Asynchronous functions,
Callback hell &
the pyramid of doom
Asynchronous functions in JavaScript are often referred to as Callback hell, the pyramid of doom, or the christmas tree from hell ...
To give a real world example, I searched for "pyramid of doom" and found the following code:
ms.async.eachSeries(arrWords, function (key, asyncCallback) {
pg.connect(pgconn.dbserver('galaxy'), function (err, pgClient, pgCB) {
statement = "SELECT * FROM localization_strings WHERE local_id = 10 AND string_key = '" + key[0] + "'";
pgClient.query(statement, function (err, result) {
if (pgconn.handleError(err, pgCB, pgClient)) return;
// if key doesn't exist go ahead and insert it
if (result.rows.length == 0) {
statement = "SELECT nextval('last_resource_bundle_string_id')";
pgClient.query(statement, function (err, result) {
if (pgconn.handleError(err, pgCB, pgClient)) return;
var insertIdOffset = parseInt(result.rows[0].nextval);
statement = "INSERT INTO localization_strings (resource_bundle_string_id, string_key, string_revision, string_text,modified_date,local_id, bundle_id) VALUES ";
statement += " (" + insertIdOffset + ",'" + key[0] + "'," + 0 + ",'" + englishDictionary[key[0]] + "'," + 0 + ",10,20)";
ms.log(statement);
pgClient.query(statement, function (err, result) {
if (pgconn.handleError(err, pgCB, pgClient)) return;
pgCB();
asyncCallback();
});
});
}
pgCB();
asyncCallback();
});
});
});
Before fixing it, lets try to figure out what it does ...

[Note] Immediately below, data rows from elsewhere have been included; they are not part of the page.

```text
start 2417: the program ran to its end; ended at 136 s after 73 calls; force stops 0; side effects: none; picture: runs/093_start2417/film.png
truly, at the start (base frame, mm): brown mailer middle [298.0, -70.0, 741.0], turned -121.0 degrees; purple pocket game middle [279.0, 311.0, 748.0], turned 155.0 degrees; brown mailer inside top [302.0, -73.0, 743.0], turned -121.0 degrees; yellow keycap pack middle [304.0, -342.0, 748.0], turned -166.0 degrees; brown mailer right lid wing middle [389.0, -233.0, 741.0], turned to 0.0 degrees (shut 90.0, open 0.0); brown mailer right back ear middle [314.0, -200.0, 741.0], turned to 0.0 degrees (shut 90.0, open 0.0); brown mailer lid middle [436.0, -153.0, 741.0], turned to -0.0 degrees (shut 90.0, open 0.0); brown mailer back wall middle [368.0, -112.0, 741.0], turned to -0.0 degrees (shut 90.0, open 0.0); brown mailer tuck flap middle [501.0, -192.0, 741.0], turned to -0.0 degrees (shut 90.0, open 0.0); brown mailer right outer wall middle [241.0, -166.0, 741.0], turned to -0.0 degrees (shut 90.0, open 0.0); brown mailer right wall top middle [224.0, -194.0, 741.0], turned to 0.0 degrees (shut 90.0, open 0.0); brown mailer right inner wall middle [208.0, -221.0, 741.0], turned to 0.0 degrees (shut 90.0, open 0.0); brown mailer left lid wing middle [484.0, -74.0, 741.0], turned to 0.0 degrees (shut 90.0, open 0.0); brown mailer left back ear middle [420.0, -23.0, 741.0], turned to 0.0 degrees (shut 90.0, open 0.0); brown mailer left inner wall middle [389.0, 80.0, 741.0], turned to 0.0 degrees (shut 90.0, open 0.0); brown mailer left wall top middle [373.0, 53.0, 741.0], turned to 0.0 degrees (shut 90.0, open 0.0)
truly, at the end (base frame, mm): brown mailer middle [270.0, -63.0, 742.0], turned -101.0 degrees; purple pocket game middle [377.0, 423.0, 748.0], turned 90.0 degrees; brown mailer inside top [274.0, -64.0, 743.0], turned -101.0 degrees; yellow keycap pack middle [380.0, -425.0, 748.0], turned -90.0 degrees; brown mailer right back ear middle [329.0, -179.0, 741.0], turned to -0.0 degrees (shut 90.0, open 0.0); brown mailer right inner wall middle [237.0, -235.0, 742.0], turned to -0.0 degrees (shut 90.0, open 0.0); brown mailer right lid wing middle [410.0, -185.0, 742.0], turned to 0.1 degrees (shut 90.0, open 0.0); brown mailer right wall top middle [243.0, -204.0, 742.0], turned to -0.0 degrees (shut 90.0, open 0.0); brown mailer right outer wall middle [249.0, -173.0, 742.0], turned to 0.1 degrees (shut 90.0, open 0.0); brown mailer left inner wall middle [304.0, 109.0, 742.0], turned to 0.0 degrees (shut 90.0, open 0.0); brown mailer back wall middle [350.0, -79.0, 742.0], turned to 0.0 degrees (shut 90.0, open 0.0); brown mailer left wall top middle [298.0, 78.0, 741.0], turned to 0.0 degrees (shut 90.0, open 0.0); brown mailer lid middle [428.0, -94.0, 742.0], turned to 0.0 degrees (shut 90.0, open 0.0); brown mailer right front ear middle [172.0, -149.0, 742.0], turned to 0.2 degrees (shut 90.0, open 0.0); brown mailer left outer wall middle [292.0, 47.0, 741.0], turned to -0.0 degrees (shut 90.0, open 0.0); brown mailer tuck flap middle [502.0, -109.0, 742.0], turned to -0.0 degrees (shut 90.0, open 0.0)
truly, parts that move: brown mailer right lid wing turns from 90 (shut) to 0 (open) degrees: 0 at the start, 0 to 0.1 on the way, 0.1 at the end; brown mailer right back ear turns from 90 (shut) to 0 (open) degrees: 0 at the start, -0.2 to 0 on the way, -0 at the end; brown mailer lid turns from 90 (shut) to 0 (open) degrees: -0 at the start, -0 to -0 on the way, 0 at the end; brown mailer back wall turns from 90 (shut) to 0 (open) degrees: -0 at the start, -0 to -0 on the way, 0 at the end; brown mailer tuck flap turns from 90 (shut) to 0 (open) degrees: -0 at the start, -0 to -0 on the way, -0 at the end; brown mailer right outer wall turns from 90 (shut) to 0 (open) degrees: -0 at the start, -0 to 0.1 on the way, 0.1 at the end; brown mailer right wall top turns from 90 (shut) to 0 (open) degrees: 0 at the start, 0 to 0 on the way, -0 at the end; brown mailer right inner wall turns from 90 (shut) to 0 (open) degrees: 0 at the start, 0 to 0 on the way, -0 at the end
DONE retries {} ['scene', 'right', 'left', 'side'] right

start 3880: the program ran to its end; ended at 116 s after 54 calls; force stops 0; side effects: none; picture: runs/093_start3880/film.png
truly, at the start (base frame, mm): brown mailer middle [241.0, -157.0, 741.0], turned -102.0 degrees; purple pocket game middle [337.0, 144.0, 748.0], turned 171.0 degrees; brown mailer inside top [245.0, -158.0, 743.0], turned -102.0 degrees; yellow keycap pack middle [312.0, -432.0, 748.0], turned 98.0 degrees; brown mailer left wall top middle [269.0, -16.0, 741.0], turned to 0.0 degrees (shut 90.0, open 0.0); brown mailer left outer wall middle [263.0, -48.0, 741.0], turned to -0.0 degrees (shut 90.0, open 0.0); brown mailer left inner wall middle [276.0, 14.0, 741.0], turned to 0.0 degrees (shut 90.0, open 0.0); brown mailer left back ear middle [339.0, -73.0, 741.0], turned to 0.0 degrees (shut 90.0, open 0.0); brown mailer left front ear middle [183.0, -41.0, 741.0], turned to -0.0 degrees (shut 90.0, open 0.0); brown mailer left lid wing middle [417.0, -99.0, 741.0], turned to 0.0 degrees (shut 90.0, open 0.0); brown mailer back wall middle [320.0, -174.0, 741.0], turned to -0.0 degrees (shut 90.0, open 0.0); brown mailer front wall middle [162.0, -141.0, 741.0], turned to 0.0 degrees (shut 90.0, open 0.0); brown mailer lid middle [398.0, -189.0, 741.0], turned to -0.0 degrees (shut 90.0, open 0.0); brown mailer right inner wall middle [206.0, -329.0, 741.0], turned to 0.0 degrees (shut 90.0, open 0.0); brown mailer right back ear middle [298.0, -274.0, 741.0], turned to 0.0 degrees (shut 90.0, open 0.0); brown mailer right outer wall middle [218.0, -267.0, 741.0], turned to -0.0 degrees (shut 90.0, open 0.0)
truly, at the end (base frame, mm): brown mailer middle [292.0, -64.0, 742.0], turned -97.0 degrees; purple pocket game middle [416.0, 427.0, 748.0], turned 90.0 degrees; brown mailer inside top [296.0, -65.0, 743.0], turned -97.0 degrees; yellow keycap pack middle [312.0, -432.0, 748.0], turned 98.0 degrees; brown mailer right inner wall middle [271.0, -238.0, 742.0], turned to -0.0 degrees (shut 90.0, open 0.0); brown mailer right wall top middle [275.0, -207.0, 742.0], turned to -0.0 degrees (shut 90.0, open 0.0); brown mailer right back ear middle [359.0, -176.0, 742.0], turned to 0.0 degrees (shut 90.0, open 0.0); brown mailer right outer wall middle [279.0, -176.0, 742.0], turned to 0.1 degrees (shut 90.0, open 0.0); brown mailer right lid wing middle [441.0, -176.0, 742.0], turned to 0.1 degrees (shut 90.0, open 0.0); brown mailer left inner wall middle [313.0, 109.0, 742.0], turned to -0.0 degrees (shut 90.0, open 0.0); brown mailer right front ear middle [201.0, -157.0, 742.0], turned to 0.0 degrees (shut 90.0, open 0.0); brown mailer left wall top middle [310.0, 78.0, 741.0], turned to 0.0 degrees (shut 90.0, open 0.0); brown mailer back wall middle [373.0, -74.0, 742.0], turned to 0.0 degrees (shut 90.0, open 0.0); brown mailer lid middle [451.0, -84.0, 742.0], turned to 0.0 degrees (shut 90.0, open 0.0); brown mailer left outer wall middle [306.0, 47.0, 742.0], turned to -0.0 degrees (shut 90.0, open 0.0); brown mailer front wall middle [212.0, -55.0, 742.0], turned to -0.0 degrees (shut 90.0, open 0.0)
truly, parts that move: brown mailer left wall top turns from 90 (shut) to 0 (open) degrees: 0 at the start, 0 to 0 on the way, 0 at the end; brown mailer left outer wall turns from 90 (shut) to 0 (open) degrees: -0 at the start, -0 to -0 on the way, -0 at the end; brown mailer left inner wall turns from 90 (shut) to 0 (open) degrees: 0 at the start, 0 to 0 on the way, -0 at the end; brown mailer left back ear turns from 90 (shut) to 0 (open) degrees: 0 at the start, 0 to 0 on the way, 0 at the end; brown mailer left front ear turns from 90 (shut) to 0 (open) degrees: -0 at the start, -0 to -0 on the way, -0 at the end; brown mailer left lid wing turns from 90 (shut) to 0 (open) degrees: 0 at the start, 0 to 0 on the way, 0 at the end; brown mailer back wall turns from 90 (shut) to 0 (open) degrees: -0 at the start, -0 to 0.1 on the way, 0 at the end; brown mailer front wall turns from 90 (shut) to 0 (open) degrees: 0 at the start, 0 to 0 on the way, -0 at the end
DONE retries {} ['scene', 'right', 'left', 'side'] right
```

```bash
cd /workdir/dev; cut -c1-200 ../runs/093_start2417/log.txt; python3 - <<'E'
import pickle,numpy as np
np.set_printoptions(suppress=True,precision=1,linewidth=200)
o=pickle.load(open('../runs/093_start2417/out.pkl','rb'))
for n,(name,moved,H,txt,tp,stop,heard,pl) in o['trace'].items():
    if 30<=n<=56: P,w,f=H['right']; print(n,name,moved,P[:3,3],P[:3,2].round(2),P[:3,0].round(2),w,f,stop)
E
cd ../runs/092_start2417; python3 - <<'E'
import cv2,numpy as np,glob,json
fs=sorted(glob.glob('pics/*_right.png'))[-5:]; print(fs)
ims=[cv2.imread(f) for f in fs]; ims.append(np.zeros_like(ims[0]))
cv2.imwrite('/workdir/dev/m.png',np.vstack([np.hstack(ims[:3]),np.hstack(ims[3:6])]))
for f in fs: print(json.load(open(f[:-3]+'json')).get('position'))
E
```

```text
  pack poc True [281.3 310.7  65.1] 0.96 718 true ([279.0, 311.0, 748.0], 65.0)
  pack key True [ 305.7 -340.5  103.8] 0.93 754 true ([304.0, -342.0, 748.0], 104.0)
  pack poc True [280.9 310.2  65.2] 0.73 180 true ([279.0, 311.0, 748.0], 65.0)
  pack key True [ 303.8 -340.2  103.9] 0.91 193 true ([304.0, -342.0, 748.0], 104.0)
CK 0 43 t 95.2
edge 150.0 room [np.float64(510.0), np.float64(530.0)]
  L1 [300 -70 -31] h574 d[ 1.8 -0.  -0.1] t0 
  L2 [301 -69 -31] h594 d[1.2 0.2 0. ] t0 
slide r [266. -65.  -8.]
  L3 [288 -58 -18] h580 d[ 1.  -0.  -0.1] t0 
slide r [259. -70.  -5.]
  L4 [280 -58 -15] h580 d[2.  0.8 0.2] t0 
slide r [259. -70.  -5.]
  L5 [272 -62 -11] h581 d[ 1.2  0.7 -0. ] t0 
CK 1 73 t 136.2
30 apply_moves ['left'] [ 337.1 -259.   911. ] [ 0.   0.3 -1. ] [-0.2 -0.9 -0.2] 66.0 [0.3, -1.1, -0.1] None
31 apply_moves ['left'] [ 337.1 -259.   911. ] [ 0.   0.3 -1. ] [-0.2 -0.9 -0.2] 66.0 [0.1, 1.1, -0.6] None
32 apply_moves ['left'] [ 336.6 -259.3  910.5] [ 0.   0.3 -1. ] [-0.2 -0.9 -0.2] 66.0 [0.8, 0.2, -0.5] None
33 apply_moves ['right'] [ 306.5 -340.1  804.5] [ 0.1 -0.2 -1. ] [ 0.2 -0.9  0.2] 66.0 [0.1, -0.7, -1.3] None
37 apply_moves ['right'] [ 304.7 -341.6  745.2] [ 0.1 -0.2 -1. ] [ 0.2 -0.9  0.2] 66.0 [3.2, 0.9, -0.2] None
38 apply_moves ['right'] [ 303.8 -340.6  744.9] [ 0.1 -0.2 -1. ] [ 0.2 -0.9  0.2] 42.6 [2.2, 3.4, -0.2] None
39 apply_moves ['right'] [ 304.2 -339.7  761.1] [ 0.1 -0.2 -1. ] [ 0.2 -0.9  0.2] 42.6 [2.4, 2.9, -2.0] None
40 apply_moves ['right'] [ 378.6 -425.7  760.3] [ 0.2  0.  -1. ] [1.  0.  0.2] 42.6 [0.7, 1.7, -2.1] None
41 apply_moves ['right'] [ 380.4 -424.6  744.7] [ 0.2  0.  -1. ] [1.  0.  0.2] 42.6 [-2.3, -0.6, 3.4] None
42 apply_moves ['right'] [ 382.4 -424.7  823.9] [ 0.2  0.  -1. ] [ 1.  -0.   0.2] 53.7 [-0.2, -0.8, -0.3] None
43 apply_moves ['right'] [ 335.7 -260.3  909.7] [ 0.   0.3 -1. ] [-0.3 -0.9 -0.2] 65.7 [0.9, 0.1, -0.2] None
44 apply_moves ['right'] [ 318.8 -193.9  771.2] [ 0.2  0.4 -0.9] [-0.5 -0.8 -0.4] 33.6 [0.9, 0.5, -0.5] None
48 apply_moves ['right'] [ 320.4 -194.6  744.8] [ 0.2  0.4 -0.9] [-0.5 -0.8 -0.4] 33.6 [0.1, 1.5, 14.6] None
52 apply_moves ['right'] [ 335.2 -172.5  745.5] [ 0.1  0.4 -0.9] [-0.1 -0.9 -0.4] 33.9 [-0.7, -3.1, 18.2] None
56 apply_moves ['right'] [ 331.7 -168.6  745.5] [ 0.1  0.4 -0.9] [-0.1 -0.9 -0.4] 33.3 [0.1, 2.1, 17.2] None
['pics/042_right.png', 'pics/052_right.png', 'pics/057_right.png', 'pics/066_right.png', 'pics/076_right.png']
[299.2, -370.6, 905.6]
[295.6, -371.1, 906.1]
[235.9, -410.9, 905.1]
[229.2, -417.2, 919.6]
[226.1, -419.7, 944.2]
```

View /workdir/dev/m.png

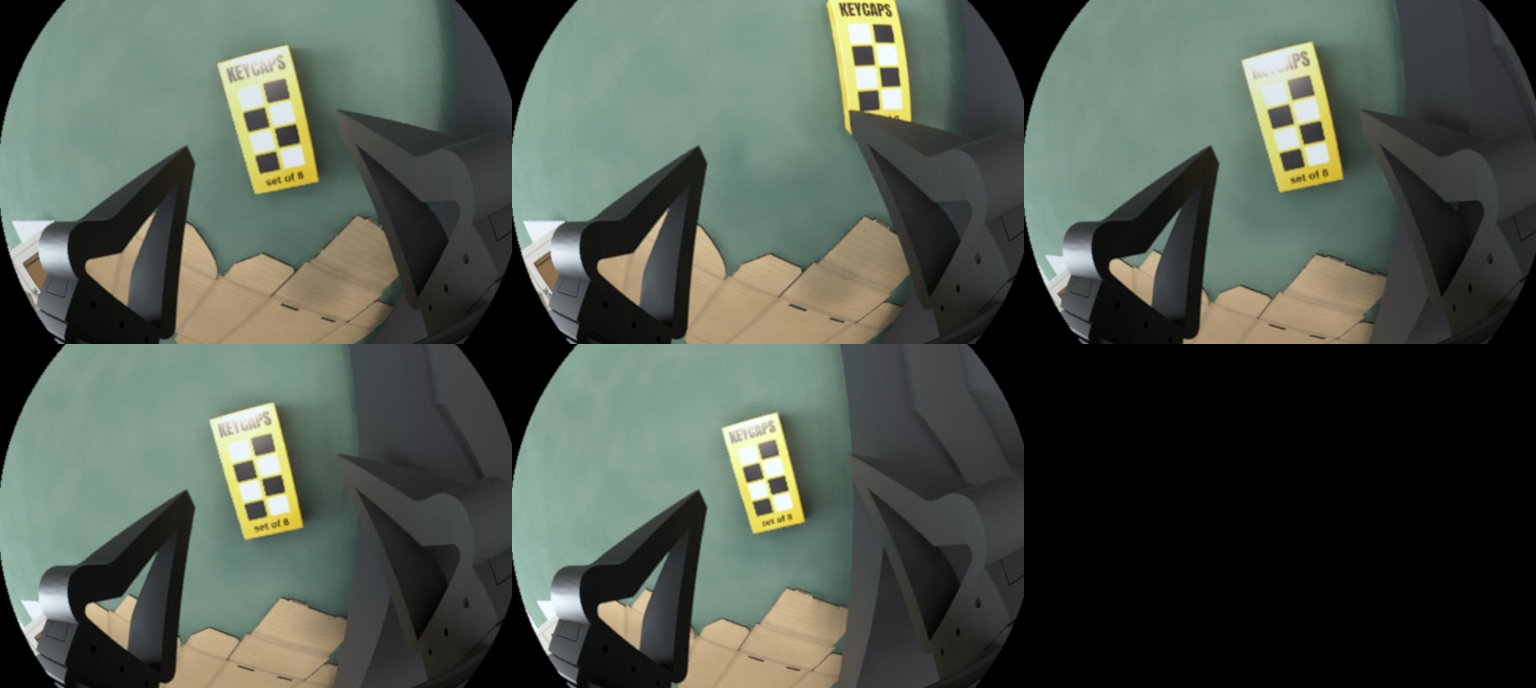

- First it calls some custom iterator function ... I dont't know what's so uncool about for loops!? (That's another topic though).
- Connects to a database.
- Does a database 'SELECT' query.
- If the query returns zero rows, another 'SELECT' query is executed.
- If that query is successful, there's a 'INSERT' query.
- And finally, if that query is successful the callback function gets called.
To whoever wrote that code, you do not have to be embarrassed, because I and many others have written code just like that.
How to overcome the "pyramid of doom"
But it will not be solved with promises, or by indenting with two spaces instead of four spaces (yeh, some people think that is the solution) :P
- Avoid using anonymous functions as callbacks: They are nice, but too much of the good stuff can be bad ...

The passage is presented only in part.